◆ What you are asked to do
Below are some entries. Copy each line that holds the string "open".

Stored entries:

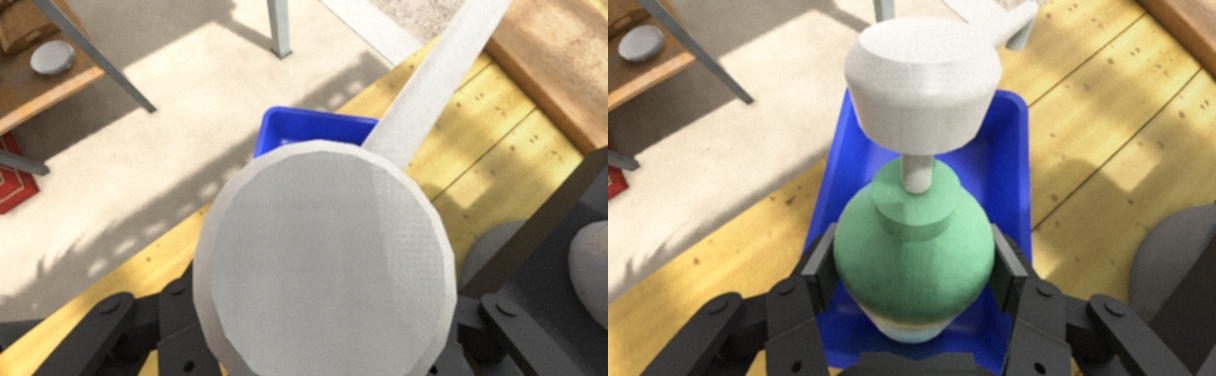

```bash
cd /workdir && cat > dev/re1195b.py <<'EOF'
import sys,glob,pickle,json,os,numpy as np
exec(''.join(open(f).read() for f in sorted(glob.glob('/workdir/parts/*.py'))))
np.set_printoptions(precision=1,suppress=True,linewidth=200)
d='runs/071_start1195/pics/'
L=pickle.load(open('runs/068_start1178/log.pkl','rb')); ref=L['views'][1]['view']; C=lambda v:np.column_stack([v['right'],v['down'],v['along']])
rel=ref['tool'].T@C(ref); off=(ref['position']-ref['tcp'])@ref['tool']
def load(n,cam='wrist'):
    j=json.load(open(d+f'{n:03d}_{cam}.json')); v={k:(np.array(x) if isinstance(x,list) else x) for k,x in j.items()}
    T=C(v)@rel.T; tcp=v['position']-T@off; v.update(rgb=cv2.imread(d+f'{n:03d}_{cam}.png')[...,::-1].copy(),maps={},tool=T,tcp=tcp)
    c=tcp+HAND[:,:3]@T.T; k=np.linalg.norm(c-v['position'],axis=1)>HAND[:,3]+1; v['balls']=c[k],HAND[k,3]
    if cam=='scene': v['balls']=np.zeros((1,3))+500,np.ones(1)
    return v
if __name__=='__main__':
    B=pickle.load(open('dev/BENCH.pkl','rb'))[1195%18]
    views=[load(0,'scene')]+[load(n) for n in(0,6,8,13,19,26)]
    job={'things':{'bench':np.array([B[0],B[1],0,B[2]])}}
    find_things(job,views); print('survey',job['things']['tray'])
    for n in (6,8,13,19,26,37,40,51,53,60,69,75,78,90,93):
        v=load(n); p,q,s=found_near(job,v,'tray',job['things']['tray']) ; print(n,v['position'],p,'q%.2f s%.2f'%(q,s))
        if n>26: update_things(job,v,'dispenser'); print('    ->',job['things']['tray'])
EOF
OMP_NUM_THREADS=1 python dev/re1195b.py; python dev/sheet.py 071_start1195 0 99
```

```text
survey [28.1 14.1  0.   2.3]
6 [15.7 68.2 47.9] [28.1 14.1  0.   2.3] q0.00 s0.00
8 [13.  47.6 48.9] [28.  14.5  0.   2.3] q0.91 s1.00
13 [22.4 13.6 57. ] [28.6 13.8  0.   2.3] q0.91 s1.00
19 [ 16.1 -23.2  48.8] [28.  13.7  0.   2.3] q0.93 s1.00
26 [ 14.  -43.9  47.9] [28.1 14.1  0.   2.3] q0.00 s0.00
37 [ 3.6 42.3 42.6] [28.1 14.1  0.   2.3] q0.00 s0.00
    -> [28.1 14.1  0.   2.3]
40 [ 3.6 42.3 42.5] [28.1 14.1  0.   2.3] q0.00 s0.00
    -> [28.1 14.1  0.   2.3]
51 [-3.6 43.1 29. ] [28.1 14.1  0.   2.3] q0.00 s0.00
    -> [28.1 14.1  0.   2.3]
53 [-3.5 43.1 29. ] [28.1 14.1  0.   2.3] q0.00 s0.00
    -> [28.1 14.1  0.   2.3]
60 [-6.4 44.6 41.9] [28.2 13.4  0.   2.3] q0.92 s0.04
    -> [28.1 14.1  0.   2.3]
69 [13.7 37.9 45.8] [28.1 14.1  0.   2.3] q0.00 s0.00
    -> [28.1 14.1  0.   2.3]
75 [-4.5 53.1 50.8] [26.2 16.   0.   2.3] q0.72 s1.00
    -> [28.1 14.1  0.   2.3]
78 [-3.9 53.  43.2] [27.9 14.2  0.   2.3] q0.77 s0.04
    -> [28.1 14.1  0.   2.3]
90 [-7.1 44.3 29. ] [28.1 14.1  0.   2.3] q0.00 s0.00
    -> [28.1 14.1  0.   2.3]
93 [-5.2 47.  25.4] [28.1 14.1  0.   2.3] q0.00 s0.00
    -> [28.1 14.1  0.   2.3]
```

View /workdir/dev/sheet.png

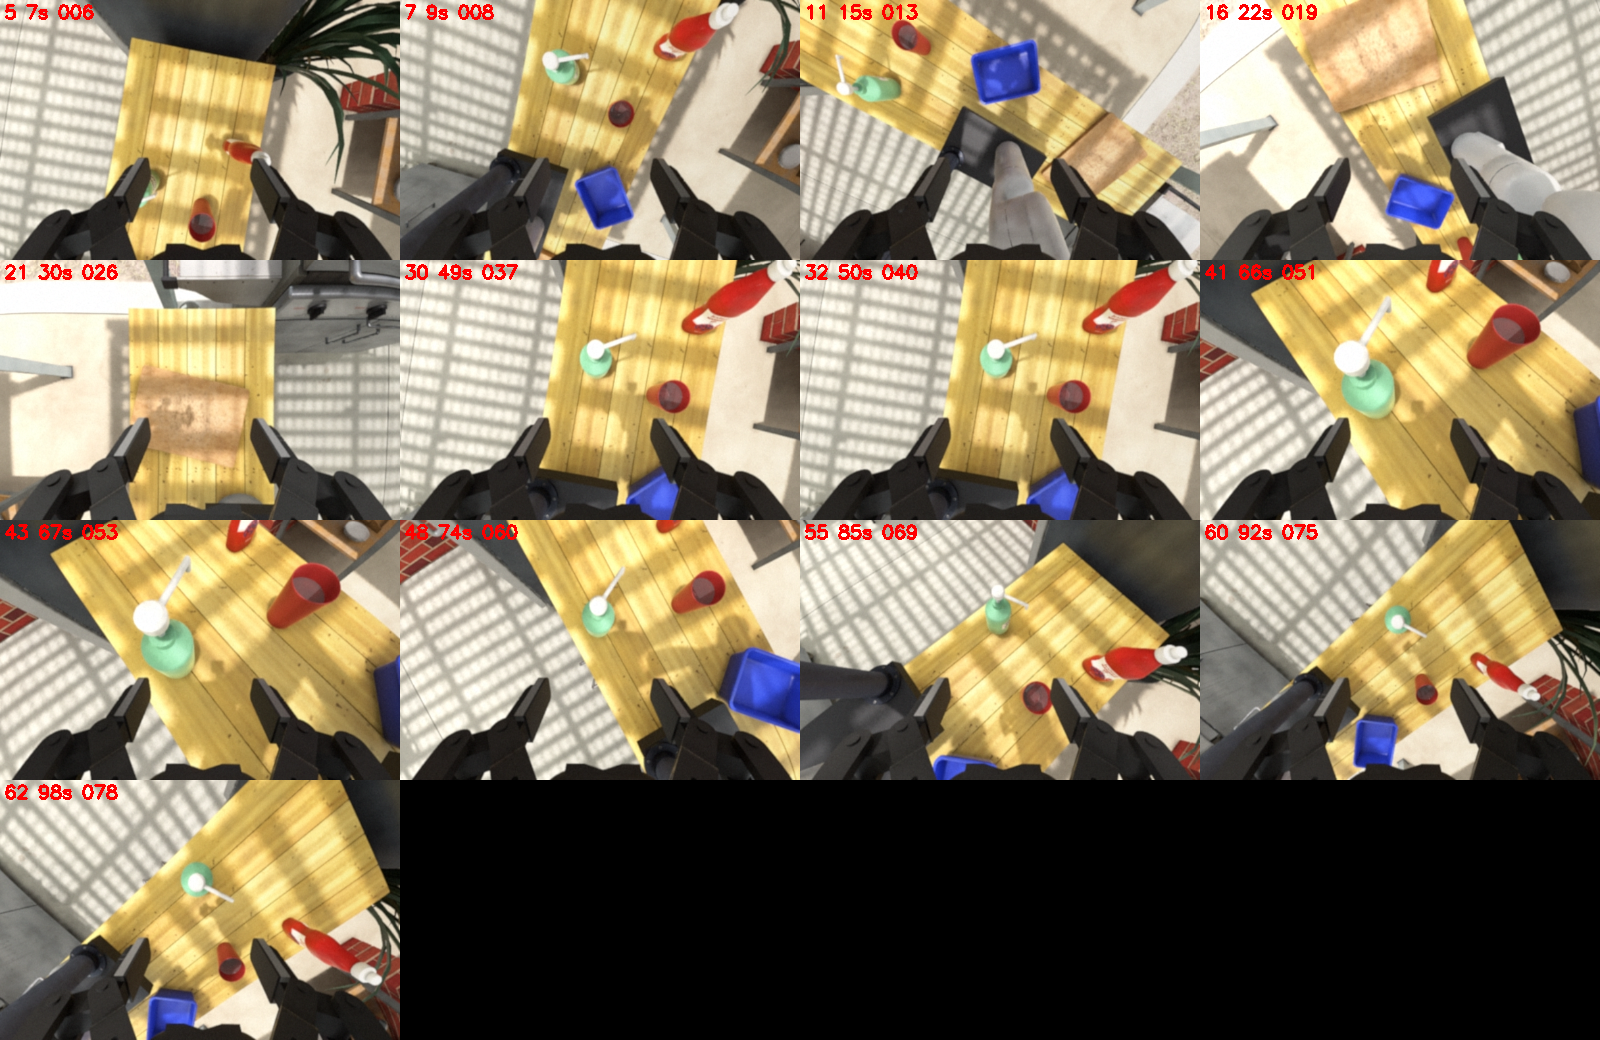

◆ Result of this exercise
exec(''.join(open(f).read() for f in sorted(glob.glob('/workdir/parts/*.py'))))
L=pickle.load(open('runs/068_start1178/log.pkl','rb')); ref=L['views'][1]['view']; C=lambda v:np.column_stack([v['right'],v['down'],v['along']])
    j=json.load(open(d+f'{n:03d}_{cam}.json')); v={k:(np.array(x) if isinstance(x,list) else x) for k,x in j.items()}
    B=pickle.load(open('dev/BENCH.pkl','rb'))[1195%18]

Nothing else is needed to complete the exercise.